Потом Рива рассказала о тете Фире и ее пространном монологе по поводу эвакуации. Про бомбежку комендатуры девушка решила промолчать, отделавшись фразой о том, что про бомбежку комендатуры она тоже слышала, как и о бомбежке железнодорожного вокзала. Тут Абрахам ласково улыбнулся, вытащил на свет Божий небольшой мятый кулек с леденцами, их было немного, и он купил эти сладости еще до начала войны, но подсластить разговор решил именно сейчас. Лейза принесла кипятка и теперь разговор пошел по новому кругу. Обсуждали, что им делать. Старый Менахем, отец Цили Фаерзон, говорил, что никуда ехать не надо, ни в какую эвакуацию, что немцы культурная нация и ничего плохого евреям делать не будут. Вспомните Гражданскую, разве был хоть один погром евреев со стороны немцев? Петлюровцы, белогвардейцы, белополяки, анархисты, да просто бандиты устраивали погромы регулярно, а вот немецкие солдаты никогда никаких погромов не допускала. Менахем был человеком авторитетным, его многие слушали, особенно когда он начинал говорить в синагоге, почему-то ребе его постоянно поддерживал. Хотя на этот раз ребе заметил, что слишком многие говорят про другое, что фашисты евреев уничтожают, хотя и в его раввинской голове как-то не укладывается, как может происходить такое. Абрахам знал, что такое может происходить. Ведь посылал Г-дь евреев уничтожить племя ханаанское, причем уничтожить всех – и женщин, и детей, и стариков, не говоря о мужчинах. И евреи шли, уничтожили племя, да по дороге пожалели кого-то из соседних племен, вроде бы евсеев, и прогневался за это Г-дь на евреев, и гневался долго и яростно. Так мог же какой-то потомок случайно выживших мечтать уничтожить все семя Израилево во всем мире? А почему же и нет? Тора ведь говорит про то, что сердце человека, отвергающего Г-да и законы Его – черно, и мысли его отвратительно грязные, и замыслы его чернее ночи в час лунного затмения. А равви все твердил, что карает Г-дь евреев за их неверие и посылает Гитлера как кару на их бедные еврейские головы, как будто мало было кар на головы евреев до сих пор? И говорил, что нечего бежать от длани карающей, все равно бесполезно. Но тут подала голос Лейза. Она вообще редко говорила, больше была в тени мужа, большого, яркого, красивого мужчины, но от этого мнение ее было еще более весомым.

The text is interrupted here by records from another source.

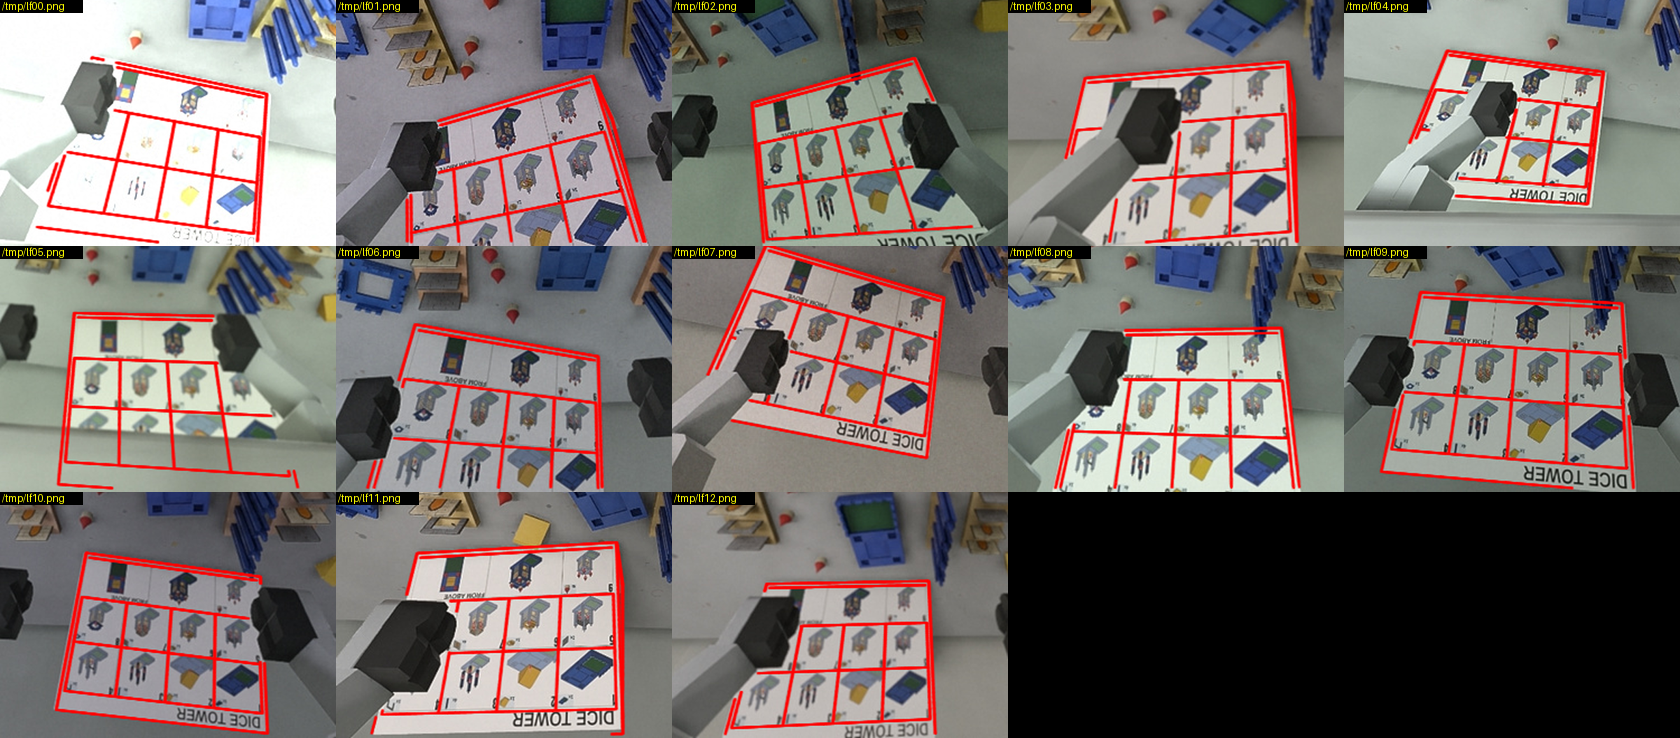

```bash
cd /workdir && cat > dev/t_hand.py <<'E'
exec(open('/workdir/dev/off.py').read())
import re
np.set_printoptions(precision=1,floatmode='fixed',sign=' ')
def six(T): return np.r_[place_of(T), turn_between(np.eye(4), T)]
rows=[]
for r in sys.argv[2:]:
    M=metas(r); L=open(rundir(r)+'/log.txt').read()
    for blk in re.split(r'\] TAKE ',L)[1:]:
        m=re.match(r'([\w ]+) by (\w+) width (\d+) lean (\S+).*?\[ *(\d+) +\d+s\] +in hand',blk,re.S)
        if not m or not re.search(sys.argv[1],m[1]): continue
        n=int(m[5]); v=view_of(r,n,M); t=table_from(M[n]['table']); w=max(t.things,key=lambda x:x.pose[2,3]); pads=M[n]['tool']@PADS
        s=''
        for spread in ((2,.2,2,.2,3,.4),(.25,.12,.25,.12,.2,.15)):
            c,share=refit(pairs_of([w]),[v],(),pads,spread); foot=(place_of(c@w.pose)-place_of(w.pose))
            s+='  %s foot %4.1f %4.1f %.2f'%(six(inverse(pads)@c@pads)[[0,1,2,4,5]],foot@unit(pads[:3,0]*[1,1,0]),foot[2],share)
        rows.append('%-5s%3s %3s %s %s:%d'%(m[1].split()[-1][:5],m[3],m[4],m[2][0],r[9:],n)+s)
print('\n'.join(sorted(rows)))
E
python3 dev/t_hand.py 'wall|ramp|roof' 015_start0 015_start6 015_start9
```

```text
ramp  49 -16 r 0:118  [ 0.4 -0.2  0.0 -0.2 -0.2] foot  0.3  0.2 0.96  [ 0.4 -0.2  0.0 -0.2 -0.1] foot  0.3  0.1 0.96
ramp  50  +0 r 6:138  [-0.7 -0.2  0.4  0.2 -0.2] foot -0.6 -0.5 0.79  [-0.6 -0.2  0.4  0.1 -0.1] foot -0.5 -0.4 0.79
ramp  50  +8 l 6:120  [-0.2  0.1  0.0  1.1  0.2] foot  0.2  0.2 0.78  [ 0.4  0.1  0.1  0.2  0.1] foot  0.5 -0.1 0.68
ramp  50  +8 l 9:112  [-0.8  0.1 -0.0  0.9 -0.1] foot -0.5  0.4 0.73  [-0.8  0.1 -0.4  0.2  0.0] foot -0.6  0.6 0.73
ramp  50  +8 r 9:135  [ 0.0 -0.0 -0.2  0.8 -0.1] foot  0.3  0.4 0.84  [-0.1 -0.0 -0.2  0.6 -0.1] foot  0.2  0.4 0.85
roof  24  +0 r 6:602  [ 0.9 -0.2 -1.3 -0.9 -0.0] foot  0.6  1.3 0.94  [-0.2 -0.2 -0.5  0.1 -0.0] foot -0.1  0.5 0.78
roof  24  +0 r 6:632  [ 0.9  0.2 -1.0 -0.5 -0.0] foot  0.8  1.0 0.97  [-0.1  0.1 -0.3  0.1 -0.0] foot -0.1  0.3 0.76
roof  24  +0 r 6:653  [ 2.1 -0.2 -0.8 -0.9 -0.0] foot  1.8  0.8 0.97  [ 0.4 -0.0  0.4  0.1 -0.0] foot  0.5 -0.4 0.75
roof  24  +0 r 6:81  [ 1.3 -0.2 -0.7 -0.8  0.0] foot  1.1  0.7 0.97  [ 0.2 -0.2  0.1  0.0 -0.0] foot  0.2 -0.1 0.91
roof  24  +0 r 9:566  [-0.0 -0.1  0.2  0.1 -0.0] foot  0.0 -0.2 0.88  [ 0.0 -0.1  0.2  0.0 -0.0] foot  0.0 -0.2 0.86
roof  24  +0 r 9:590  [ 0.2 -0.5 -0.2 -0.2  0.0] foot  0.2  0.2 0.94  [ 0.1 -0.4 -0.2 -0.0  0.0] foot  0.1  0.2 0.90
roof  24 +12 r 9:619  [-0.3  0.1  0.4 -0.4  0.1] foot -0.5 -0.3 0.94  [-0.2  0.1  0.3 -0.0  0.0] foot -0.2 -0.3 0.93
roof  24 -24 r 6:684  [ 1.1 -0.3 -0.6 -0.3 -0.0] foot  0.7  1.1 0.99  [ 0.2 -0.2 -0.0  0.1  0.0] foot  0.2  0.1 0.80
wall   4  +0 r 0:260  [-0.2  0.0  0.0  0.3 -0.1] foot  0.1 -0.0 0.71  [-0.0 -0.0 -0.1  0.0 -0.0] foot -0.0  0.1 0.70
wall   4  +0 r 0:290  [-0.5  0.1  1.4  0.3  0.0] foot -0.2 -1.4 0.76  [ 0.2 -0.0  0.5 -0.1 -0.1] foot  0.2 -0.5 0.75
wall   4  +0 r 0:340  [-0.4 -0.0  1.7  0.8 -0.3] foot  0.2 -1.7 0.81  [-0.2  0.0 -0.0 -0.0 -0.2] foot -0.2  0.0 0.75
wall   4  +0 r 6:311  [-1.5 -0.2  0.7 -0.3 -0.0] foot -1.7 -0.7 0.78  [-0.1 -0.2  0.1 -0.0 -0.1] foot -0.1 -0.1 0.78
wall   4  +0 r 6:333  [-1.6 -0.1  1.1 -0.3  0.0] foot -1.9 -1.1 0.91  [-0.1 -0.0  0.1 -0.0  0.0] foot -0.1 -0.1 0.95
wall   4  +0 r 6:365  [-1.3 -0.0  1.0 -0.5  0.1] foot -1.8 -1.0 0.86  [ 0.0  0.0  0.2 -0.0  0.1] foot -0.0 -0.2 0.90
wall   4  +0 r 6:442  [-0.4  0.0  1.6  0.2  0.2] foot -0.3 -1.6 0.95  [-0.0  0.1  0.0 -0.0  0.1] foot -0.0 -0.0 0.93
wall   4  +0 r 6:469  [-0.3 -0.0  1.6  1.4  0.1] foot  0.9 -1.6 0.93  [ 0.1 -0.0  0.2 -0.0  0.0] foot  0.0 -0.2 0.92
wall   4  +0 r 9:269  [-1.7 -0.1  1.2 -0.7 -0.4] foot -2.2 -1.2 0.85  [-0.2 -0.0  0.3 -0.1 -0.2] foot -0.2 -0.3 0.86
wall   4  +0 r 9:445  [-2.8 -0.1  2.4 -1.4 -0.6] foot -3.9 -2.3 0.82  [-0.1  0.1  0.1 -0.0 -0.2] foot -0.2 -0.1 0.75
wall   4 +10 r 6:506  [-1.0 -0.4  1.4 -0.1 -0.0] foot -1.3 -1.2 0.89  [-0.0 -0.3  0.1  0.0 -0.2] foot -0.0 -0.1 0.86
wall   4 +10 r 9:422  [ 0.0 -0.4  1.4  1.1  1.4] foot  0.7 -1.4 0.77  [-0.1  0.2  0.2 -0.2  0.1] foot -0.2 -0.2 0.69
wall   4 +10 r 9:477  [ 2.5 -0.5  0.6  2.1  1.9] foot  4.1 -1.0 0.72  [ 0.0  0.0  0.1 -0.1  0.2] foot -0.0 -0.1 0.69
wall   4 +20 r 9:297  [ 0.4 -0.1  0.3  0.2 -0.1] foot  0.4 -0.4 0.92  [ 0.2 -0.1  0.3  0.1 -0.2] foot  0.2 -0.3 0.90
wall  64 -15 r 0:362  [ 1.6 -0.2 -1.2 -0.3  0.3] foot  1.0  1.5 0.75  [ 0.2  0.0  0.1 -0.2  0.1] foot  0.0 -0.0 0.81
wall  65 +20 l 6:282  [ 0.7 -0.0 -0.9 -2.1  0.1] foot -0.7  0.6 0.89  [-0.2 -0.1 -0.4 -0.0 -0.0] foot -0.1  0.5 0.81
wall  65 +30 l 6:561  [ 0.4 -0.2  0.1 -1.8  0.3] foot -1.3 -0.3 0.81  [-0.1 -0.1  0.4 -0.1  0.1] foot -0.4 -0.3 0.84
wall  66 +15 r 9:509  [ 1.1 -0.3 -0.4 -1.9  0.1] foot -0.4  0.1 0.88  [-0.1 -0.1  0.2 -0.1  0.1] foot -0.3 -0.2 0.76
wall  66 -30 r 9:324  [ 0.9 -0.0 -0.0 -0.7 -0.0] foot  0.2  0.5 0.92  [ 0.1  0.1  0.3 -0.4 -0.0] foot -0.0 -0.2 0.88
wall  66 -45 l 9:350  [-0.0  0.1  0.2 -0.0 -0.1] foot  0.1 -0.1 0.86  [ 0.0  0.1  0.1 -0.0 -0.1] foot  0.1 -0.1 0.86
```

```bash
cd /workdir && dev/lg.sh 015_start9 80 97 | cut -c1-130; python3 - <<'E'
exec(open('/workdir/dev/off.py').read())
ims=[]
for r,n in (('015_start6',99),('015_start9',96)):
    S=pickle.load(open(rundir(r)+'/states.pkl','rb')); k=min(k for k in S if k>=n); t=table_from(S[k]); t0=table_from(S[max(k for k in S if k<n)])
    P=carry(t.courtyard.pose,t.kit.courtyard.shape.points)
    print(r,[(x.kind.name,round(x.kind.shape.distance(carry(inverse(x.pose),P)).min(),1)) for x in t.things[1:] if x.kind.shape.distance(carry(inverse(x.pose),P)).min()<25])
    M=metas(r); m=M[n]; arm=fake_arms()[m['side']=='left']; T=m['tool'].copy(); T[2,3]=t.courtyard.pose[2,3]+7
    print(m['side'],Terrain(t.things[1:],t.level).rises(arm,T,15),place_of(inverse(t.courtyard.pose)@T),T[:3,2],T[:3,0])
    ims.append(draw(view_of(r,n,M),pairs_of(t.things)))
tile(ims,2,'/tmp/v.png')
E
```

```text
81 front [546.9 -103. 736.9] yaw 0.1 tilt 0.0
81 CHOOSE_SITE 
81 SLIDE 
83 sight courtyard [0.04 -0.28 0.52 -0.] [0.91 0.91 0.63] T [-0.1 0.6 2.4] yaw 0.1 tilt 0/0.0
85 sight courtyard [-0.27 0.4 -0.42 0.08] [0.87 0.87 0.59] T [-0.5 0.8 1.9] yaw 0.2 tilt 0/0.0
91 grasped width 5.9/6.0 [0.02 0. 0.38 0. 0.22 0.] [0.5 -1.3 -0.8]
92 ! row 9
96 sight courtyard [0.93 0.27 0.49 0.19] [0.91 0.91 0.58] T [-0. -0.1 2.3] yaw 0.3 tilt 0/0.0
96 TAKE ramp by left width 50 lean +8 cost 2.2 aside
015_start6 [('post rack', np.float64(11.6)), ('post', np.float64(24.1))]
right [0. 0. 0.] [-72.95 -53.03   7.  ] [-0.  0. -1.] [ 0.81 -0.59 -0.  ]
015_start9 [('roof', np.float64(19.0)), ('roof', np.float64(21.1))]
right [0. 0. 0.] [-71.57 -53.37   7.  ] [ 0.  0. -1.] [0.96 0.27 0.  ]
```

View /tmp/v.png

– Я не слишком хорошо знаю историю нашего народа, я не знаю, кто такой Гитлер и что он делает там, откуда пришла к нам война (Лейза указала пальцем в направлении реки), но я точно знаю, что мои девочки комсомолки и что это для них будет плохо. Что у нас пожитков? Разве есть что-то более ценного, чем жизнь наших дочек и Мары? Мы должны уходить.

Абрахам согласно кивнул головой.

– Я тоже так думаю… а что говорила Фира, так она ведь говорила с чужого языка, а разве такому можно верить? Надо пойти и все самим узнать.

И тут точку в разговоре поставила Ребекка:

– Мы закончили копать, я завтра пойду в исполком и всё узнаю.